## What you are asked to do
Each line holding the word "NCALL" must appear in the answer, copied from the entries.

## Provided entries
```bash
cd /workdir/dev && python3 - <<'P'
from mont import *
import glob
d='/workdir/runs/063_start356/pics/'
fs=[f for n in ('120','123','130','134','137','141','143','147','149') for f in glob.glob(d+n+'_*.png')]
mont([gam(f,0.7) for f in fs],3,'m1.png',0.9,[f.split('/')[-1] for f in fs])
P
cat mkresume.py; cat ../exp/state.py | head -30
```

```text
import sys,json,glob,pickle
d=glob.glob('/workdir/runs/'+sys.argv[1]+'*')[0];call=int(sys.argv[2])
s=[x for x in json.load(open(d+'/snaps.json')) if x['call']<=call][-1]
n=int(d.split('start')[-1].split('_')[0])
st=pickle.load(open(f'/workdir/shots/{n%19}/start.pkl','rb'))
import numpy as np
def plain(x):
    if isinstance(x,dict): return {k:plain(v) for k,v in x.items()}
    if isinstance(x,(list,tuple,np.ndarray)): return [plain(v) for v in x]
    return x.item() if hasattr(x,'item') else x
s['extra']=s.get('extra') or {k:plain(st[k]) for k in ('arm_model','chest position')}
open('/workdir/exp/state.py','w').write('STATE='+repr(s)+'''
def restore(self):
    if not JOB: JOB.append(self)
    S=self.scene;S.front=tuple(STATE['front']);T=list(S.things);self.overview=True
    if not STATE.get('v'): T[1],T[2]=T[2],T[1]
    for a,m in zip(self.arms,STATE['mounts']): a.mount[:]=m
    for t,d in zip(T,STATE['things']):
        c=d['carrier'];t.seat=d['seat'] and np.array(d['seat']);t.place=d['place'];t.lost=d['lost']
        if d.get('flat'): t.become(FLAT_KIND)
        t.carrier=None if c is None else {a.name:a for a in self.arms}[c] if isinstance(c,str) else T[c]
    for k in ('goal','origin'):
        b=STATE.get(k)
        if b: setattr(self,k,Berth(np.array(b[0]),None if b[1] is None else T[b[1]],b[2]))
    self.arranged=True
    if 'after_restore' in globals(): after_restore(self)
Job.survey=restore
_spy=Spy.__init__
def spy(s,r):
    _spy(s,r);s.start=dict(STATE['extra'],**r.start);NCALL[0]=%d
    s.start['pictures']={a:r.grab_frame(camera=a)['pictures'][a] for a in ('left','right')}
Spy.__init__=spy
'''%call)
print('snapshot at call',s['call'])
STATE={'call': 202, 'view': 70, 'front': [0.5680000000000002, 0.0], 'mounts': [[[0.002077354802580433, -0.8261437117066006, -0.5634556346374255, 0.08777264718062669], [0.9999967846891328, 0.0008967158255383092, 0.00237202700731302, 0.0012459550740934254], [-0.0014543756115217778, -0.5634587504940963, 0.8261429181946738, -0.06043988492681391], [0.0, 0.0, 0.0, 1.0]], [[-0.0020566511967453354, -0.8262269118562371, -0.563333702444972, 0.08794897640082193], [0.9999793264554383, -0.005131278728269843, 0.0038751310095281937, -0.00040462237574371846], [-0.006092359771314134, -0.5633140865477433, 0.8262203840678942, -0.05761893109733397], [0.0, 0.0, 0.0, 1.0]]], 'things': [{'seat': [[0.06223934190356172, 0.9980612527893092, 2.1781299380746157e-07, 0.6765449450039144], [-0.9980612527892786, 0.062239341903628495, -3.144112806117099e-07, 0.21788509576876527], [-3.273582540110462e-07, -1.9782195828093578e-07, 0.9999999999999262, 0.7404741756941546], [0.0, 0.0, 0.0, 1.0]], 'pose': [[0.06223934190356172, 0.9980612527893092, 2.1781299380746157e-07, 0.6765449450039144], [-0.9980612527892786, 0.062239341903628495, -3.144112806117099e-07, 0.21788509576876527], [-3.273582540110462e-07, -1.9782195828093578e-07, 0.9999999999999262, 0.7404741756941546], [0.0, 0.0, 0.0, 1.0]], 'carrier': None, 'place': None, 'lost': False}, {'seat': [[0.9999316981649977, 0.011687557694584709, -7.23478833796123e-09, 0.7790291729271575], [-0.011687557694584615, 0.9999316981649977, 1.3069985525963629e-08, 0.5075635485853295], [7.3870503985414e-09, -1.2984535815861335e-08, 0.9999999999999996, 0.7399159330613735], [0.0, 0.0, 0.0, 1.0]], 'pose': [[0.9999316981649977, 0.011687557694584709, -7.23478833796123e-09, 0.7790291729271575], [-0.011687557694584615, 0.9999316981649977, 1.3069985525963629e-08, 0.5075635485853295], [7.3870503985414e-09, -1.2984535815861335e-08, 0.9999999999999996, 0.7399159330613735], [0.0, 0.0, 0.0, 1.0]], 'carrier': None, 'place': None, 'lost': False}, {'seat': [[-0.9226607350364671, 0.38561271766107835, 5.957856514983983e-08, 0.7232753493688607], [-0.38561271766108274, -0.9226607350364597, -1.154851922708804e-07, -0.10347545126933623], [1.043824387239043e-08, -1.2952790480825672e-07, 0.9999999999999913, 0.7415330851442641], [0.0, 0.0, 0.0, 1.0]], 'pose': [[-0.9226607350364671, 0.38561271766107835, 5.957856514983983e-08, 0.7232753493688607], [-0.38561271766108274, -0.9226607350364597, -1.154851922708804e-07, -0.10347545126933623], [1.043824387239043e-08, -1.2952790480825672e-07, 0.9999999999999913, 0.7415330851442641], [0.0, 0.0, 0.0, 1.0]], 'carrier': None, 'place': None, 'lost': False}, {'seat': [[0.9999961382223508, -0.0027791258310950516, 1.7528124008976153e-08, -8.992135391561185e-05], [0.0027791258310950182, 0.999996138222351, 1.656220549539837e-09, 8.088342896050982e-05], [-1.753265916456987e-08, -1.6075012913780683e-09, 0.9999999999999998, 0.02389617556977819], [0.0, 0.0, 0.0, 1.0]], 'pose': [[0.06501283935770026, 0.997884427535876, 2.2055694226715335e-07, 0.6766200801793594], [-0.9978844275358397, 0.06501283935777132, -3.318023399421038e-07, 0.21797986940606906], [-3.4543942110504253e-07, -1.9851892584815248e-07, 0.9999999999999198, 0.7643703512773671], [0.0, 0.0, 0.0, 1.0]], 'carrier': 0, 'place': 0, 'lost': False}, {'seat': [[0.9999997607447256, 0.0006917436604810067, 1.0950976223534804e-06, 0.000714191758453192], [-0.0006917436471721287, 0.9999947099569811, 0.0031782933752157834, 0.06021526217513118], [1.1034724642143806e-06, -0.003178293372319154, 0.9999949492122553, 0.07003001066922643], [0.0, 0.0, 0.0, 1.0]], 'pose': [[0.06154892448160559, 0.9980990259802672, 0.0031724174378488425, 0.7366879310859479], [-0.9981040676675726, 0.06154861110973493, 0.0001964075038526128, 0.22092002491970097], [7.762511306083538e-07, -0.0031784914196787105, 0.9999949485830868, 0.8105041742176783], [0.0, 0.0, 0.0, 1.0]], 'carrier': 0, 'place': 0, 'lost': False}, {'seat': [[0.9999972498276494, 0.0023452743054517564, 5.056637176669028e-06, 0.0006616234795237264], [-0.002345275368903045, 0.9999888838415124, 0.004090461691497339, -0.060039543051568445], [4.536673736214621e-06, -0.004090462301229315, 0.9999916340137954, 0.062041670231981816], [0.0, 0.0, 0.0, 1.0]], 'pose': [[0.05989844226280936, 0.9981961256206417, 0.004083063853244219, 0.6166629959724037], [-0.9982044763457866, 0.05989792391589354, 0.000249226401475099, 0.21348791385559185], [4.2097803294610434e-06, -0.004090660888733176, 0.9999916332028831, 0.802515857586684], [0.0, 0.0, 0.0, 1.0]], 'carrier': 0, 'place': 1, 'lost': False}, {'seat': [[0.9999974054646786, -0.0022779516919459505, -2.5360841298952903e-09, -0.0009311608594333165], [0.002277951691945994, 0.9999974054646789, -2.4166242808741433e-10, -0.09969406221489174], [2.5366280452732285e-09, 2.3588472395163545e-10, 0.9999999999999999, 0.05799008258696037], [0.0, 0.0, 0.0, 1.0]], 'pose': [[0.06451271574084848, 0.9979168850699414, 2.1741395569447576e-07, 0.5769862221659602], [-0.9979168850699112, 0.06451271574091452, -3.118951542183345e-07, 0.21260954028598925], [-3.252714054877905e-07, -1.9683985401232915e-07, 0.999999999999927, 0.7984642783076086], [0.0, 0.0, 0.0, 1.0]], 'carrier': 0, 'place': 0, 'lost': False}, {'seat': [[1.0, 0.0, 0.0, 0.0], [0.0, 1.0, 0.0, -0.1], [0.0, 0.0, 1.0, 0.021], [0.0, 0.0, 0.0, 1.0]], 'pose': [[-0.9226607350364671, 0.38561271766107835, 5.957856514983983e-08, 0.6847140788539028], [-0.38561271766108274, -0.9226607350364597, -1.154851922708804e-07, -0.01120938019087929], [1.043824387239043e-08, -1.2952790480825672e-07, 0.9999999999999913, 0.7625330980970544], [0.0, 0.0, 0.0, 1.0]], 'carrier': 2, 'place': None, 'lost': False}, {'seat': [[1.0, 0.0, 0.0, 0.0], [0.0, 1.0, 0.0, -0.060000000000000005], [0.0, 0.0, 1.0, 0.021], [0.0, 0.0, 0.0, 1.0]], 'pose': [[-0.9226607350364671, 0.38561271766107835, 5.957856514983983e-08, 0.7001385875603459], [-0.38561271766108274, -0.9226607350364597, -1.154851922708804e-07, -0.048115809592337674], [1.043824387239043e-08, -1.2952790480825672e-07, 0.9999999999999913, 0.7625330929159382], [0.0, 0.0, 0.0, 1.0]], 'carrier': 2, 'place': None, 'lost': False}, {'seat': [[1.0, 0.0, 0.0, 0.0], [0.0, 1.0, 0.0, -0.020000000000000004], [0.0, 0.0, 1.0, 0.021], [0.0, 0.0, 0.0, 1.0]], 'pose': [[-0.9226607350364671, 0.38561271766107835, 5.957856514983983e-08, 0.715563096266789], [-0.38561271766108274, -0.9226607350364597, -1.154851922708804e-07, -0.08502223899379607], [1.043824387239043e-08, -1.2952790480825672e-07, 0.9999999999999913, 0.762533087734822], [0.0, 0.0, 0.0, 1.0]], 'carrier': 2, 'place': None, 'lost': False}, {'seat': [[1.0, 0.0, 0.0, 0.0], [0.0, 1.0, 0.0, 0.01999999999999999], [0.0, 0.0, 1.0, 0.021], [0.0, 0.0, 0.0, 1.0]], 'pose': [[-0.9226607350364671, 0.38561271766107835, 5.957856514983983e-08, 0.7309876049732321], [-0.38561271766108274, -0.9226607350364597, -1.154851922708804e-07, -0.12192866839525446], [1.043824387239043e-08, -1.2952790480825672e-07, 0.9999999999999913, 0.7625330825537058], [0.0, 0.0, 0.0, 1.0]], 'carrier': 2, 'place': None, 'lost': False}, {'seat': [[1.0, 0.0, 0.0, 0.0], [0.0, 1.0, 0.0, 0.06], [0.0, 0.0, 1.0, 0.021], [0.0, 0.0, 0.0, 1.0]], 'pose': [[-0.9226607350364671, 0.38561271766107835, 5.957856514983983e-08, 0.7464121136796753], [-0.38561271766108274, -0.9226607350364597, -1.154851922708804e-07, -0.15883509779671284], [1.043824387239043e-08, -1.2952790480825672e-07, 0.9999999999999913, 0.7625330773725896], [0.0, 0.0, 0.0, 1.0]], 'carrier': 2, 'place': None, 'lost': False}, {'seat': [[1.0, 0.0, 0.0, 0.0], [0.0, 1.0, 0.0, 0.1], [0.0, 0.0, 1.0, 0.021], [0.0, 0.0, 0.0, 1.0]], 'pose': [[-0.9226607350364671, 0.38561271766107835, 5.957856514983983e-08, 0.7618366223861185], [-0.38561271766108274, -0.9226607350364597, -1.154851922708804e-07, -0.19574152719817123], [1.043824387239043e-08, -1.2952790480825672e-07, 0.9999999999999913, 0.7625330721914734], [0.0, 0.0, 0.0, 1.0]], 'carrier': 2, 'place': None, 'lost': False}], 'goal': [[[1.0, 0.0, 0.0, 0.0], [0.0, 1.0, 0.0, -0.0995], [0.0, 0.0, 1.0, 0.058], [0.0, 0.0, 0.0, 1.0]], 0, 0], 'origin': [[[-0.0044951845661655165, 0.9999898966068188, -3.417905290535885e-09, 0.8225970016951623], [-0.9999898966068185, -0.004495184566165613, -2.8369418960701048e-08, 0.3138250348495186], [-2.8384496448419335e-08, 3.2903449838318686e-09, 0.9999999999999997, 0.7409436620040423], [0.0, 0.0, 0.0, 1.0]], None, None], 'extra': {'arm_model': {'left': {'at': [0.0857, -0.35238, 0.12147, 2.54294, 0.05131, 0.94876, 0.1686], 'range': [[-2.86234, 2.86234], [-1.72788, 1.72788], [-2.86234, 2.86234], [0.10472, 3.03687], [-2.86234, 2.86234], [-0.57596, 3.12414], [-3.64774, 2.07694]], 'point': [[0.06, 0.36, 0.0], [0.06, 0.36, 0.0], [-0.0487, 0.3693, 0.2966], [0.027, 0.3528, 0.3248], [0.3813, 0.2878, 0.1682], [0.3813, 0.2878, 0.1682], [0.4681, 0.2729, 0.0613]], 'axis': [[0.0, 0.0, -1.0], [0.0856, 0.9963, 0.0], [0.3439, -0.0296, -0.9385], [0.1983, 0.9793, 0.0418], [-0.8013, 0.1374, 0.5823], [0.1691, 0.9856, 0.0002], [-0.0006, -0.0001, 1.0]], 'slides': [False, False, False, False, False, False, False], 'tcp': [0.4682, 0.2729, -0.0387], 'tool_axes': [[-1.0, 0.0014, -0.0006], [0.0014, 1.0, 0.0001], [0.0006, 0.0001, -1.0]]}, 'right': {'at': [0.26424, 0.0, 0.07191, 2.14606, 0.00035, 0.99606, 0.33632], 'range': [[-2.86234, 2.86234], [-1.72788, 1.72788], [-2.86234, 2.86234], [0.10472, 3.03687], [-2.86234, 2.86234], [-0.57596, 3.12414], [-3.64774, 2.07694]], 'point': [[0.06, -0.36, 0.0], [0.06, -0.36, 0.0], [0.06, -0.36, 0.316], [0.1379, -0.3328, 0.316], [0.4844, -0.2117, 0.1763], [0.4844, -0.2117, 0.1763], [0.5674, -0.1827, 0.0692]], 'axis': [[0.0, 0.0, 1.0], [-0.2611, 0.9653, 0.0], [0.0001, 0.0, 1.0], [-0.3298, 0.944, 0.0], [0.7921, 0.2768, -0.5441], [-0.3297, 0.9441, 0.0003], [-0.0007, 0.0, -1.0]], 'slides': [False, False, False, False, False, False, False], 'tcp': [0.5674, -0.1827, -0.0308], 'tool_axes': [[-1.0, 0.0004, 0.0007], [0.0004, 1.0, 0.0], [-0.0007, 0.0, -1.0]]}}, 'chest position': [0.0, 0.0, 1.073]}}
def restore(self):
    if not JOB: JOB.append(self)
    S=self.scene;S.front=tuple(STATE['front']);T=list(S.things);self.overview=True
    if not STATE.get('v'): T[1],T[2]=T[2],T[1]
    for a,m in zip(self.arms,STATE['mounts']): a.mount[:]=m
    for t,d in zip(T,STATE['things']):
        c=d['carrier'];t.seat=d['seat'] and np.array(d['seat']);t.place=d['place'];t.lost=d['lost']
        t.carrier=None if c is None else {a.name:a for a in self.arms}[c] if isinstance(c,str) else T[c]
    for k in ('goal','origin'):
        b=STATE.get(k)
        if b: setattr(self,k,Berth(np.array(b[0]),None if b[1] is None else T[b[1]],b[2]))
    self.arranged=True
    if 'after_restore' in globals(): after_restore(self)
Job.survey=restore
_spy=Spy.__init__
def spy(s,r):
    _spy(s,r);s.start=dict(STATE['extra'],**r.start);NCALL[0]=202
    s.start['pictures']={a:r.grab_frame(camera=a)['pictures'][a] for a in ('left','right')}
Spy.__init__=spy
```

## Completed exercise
    _spy(s,r);s.start=dict(STATE['extra'],**r.start);NCALL[0]=%d
    _spy(s,r);s.start=dict(STATE['extra'],**r.start);NCALL[0]=202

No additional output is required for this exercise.